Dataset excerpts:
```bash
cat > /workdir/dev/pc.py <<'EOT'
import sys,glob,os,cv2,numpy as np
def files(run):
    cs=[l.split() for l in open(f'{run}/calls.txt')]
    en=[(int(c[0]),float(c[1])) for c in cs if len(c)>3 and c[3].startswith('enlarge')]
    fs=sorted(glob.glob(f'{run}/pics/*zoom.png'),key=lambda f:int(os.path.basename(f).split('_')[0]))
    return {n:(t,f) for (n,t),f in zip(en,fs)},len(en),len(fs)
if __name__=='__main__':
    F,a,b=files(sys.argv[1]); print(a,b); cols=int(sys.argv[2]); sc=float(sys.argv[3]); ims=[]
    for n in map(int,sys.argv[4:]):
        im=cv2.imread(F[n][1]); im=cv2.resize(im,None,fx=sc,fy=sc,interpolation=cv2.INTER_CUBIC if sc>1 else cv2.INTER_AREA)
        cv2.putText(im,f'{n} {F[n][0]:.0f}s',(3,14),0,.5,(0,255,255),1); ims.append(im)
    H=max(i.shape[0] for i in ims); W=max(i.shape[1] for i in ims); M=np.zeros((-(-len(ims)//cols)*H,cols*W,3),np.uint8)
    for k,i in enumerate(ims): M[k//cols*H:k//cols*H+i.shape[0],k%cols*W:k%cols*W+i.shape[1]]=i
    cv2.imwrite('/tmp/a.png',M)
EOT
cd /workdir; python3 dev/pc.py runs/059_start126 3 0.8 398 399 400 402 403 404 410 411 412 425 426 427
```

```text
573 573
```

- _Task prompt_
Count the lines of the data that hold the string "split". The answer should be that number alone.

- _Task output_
2